Speaking of Verdi, he postponed rehearsals of the famous "Donna e mobile" aria until the day before premiere, to keep it a secret, because he predicted (correctly) that it was going to be an instant hit. On release, it basically became a pop song, performed all over the place (recording did not exist, remember). This may give an idea what a hit could look / sound like at the time. BTW it has most features of a modern hit song: a clear rhythm, a simple but catchy and recognizable melody, somehow playful words about the nature of romantic relationships.



> Consider the fact that, say, at the time when Verdi was rabidly popular, late 19th century, there was no iTunes, no TV, no CDs, cassettes, or vinyl records, and no music radio.

Notably though, there was sheet music as a mass-market form of music, so we can tell what was popular - and "opera tunes" definitely made the list, together with theme-and-variations sets based on opera tunes, medleys of opera tunes, parodies based on the tunes, arrangements for countless instruments etc.


Yeah I've considered all that but still you were making a concrete historical claim about a specific time and place and I was wondering if it's true.

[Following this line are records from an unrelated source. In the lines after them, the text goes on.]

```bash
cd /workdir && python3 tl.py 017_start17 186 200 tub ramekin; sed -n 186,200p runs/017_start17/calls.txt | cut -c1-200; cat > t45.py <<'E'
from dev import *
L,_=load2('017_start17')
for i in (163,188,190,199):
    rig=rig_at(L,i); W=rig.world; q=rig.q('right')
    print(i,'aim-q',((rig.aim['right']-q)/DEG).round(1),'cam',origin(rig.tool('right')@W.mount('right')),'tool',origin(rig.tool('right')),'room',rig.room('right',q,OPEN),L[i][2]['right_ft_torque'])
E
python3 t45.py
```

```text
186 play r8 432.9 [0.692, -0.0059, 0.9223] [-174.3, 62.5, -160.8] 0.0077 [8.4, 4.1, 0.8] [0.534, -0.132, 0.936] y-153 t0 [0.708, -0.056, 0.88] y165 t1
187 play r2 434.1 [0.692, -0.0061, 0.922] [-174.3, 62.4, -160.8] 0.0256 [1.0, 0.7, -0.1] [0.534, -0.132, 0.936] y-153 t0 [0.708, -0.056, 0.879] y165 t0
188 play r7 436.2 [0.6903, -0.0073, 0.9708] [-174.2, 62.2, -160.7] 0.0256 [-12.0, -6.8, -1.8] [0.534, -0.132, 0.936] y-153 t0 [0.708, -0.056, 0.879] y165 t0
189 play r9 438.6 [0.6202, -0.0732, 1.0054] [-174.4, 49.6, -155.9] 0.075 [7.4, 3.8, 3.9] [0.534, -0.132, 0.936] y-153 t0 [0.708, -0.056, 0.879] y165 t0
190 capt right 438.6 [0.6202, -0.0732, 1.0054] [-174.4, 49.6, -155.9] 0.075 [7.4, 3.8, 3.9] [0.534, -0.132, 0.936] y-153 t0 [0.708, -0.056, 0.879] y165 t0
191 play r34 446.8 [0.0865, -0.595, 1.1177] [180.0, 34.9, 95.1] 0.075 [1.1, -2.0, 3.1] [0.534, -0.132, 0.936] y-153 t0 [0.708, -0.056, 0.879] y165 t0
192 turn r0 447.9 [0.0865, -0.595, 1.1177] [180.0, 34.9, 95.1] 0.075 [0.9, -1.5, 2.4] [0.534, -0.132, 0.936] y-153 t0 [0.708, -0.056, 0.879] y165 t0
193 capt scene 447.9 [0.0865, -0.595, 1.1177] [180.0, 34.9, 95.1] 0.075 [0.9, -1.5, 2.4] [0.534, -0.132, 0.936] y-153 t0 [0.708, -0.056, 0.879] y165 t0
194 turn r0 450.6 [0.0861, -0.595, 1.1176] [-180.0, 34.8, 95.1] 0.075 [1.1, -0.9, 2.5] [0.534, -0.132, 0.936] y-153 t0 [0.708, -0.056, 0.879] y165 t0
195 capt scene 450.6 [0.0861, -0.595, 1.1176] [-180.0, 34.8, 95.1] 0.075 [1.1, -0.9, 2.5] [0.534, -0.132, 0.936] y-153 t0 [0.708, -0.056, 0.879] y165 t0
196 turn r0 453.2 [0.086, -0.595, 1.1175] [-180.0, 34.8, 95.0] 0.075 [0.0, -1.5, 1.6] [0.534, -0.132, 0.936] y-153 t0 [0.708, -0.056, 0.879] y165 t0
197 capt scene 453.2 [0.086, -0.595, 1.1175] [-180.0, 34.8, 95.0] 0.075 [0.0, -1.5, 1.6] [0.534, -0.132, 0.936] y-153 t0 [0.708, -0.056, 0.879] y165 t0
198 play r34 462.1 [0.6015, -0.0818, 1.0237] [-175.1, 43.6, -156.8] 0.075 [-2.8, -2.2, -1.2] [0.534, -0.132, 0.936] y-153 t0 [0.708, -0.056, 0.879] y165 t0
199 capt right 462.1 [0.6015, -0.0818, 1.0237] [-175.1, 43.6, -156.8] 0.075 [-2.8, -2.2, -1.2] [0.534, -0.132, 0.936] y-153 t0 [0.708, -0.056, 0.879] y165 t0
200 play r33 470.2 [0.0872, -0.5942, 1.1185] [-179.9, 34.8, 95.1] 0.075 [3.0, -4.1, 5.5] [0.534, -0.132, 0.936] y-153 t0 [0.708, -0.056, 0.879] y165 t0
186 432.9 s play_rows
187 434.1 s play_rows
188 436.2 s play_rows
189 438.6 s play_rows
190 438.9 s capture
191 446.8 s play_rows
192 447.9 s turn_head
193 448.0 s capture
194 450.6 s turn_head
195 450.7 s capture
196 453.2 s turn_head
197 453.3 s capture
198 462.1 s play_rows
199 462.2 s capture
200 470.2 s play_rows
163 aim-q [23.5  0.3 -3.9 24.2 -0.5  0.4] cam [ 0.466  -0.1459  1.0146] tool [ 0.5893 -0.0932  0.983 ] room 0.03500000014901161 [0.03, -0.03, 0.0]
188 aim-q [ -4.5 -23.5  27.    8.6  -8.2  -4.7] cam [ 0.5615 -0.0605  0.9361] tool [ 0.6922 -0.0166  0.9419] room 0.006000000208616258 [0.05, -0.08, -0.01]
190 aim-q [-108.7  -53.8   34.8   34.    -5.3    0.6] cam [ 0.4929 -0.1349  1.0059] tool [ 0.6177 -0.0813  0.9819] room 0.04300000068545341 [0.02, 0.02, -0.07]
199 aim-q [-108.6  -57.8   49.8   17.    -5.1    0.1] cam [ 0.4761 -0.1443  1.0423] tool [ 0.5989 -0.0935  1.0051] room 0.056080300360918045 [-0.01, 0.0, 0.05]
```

I still am.

Of course live music was how people accessed music, and generally for this time in most parts of europe we have a strongly attested art music tradition enjoyed by the aristocratic minority and a separate, vastly more popular yet barely attested folk music tradition associated with the lower class rural majority.

The elite wrote about the things that interested them, and their writings make up the vast majority of primary documents from the era. We have to be careful not to accidentally consume their biases along with their information.